Ultimately, however, Ellis/ EE writes about disenchanted and aimless youth culture like no other author I know. His characters are, without fail, selfish, shallow, frustrating, cruel and contemptible, and they were no different in Less Than Zero. The extent to which such traits are the characters’ fault is never really addressed, however, and is up to the reader to decide. The whole idea, I imagine, is to comment on how it’s our society which has become selfish, shallow and cruel; and to suggest that our youth embodying the same properties is, first, not their fault, and second, the natural and inevitable result from society’s degeneration. Take from it what you will, I suggest – it’s a darned good read regardless.

I’m now reading both Platform and Veronika Decides to Die. I had to put the first on hold for a while because it was getting a little repetitious and dull for me. I will finish it, though. I’m enjoying the second immensely so far.

Oh yeah, and the image up there is upside down because that’s exactly how I found it on the book’s page on play.com and I decided to leave it like that.

12 responses to “Less Than Zero – review

  1. You know, I think everyone I know who’s attempted Glamorama has said that. Not about the Spanish but about chucking it a few pages in. Apart from Paul *, that is, who reviewed it, I think, and is one of the people on the inside page front of some version or other giving one of those one line statements about it.

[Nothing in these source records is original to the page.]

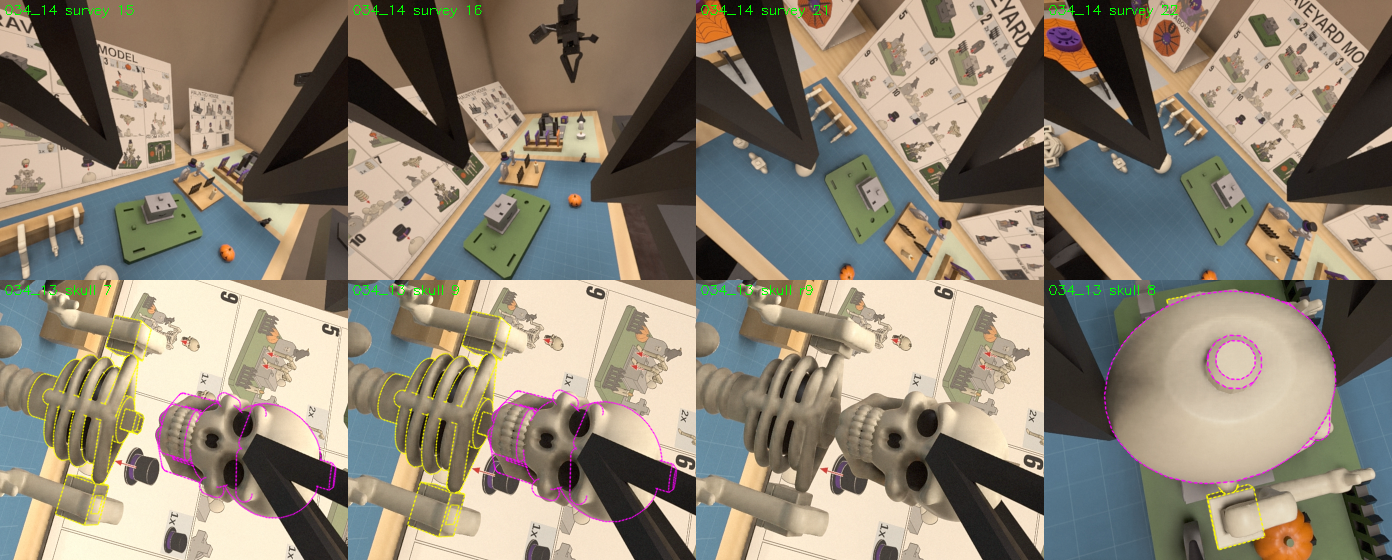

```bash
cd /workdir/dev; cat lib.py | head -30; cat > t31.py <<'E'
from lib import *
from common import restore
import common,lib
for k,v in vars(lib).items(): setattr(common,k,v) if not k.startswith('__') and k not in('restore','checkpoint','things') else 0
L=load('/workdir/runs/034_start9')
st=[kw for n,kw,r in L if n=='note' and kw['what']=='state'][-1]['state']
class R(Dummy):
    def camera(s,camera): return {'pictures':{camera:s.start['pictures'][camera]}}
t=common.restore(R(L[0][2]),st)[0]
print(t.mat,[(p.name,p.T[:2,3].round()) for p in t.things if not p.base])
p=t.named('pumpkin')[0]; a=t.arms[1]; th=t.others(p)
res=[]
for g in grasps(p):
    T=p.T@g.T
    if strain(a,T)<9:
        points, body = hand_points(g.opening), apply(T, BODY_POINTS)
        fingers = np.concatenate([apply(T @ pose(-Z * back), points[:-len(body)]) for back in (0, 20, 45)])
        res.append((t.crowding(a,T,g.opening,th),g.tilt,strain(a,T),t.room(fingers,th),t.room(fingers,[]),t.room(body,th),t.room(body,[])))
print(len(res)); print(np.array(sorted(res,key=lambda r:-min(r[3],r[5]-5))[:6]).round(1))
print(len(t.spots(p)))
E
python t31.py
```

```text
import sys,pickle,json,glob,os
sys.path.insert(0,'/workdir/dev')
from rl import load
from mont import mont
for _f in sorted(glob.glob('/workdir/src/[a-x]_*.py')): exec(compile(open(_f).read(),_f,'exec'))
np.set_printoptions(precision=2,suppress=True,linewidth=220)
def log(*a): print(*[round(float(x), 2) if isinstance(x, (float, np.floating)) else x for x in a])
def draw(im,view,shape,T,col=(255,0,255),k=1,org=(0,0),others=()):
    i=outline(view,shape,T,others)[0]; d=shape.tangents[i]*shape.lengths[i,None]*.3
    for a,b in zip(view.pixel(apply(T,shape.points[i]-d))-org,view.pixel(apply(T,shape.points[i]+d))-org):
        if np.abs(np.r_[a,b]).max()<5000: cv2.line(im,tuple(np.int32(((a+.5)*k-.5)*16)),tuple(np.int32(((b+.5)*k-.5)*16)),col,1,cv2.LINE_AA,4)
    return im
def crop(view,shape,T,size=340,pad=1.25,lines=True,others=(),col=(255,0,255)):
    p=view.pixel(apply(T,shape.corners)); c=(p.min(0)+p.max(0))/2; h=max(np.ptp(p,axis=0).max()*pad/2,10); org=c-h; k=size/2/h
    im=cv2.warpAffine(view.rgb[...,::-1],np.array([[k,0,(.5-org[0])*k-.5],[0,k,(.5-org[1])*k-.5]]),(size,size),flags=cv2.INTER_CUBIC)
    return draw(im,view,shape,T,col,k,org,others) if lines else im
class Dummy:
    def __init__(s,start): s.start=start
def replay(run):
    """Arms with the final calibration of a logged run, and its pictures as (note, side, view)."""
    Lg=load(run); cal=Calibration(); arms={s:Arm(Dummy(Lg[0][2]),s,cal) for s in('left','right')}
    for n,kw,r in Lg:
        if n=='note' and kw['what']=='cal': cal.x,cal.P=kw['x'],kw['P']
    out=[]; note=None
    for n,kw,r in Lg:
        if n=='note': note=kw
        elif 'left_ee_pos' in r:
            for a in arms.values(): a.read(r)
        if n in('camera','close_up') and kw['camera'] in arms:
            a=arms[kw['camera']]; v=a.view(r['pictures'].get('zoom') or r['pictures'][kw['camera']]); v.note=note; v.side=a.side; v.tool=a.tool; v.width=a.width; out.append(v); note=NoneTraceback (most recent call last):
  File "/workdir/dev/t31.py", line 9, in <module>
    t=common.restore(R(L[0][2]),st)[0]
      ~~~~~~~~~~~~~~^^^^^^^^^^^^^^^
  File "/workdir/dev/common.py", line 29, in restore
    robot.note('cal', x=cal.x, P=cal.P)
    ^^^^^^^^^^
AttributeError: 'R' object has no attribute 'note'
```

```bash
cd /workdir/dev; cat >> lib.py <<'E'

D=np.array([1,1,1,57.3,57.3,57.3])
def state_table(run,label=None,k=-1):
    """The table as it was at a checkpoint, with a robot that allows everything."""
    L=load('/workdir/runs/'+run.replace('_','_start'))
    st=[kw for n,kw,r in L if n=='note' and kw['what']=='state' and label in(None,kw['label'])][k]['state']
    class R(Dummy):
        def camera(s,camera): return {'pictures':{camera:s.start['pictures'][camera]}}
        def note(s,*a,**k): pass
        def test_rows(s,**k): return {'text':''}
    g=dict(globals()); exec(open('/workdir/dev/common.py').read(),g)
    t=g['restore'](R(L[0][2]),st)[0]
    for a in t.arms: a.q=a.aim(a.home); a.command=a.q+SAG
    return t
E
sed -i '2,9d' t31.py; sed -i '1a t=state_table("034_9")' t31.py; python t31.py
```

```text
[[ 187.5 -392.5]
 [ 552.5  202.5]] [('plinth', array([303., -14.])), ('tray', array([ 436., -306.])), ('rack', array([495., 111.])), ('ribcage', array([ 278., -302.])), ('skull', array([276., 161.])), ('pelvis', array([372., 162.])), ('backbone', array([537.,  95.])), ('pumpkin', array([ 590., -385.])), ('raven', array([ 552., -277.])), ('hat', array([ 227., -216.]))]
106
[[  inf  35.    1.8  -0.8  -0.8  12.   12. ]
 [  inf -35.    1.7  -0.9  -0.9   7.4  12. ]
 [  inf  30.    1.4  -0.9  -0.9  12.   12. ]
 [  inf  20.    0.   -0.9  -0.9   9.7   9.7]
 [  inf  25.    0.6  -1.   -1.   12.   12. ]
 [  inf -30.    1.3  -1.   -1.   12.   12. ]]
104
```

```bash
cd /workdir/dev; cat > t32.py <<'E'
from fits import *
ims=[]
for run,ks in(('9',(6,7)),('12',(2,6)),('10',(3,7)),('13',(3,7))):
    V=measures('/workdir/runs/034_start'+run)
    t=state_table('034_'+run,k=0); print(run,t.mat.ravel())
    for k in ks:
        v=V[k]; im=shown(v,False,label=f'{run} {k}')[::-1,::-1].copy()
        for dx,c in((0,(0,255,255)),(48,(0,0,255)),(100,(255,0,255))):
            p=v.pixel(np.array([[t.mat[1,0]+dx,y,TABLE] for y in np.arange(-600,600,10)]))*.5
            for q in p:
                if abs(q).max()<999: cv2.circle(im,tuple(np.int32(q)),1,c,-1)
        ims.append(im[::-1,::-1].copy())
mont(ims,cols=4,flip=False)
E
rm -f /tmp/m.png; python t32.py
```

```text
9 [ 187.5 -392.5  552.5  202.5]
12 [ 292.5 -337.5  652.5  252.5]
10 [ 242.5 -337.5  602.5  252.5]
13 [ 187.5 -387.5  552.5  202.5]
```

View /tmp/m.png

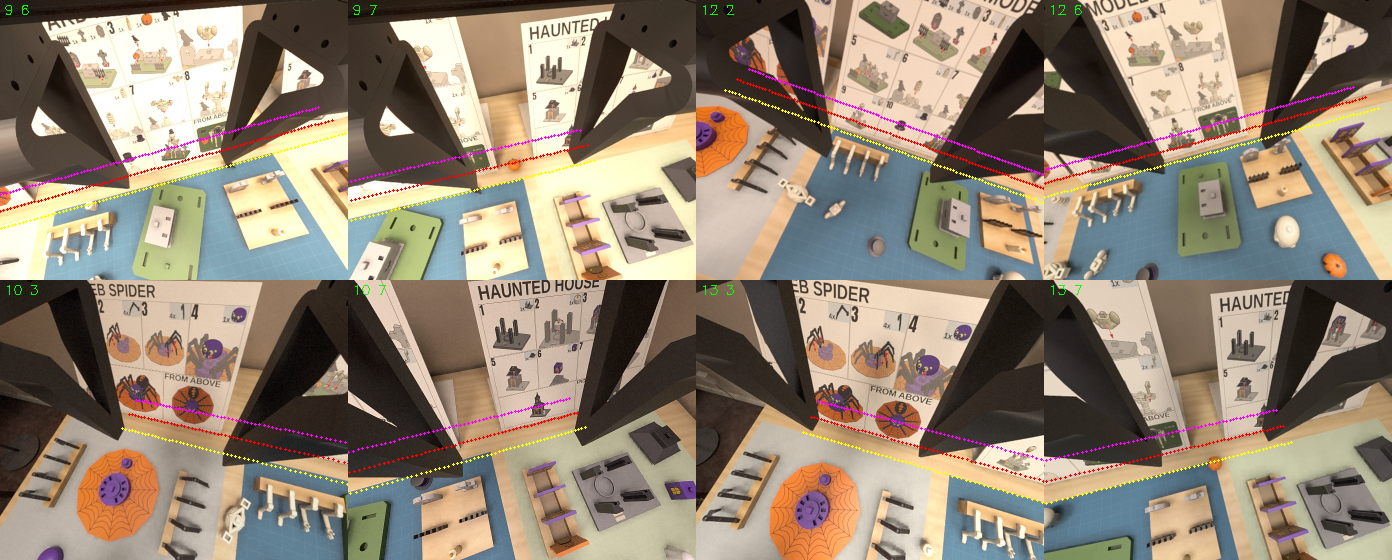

    * Weird that this is the second time I’ve mentioned him today when I haven’t thought about him in years – wonder how he is now.

  2. Personally, I’ve had my fill of selfish, shallow, frustrating, cruel and contemptible people who blame society (man) for their individual failings. I want to slap them, tell them to behave like better people and see how society improves as a result. This, and the sameness from novel to novel, is why I can’t do Ellis or Coupland – save for American Psycho, which is wicked in the old fashioned sense and transcends my criticisms through sheer extremism.

  3. Marcus, I don’t find that EE’s characters blame anyone, society (man) or otherwise, for what they’ve become, or how they behave. They are as they are, with very little awareness of their failings, which makes them all the more contemptible (in my book). I’m blaming the degradation of society as a whole for facilitating such behaviours. If your behaviour isn’t challenged, there isn’t really a need to change it, especially when you’re young as so many of his characters are. I’m sure that you were speaking in a more general, real life sense, but nonetheless the rule may still apply, I think, even if it’s all the more frustrating with people you know in real life. Well, perhaps Nietzsche thought that and I’m just copying him. 😉 Anyway, it’s an interesting post-post-modern-post-ironic-ironic discourse, innit!

    You’re right, though, that EE is something of a one trick pony. But for some reason, I don’t mind with him. I do very much with Coupland.

    Lola, I know!

  4. Heh, I’m stealing your line for my Politics exam. “Well, perhaps Rousseau said it and I’m just copying him. But I’m still right Mr(s) Examiner!”

    I know I should defend Coupland as an avid reader of his books, but they tend to be very much forgotten after I put them down. The fact that the details of each book blur into one is probably more of a reflection of your point than I’d like to admit. And I’m just wading into someone else’s conversation here, do excuse my manners!

  5. Oh, no apologies necessary, Lola! I certainly find that with Coupland, but I suppose some of EE’s characters stand out a little more for me; at least temporarily. I’ll pay you 50p to say that in your exam! 50p!!11111

    Aart, I’m not a huge fan, I have to say. In fact, ‘Veronika…’ is Coelho’s last chance with me because I hated ‘The Alchemist’ so much, I swore I would never read any of his stuff again.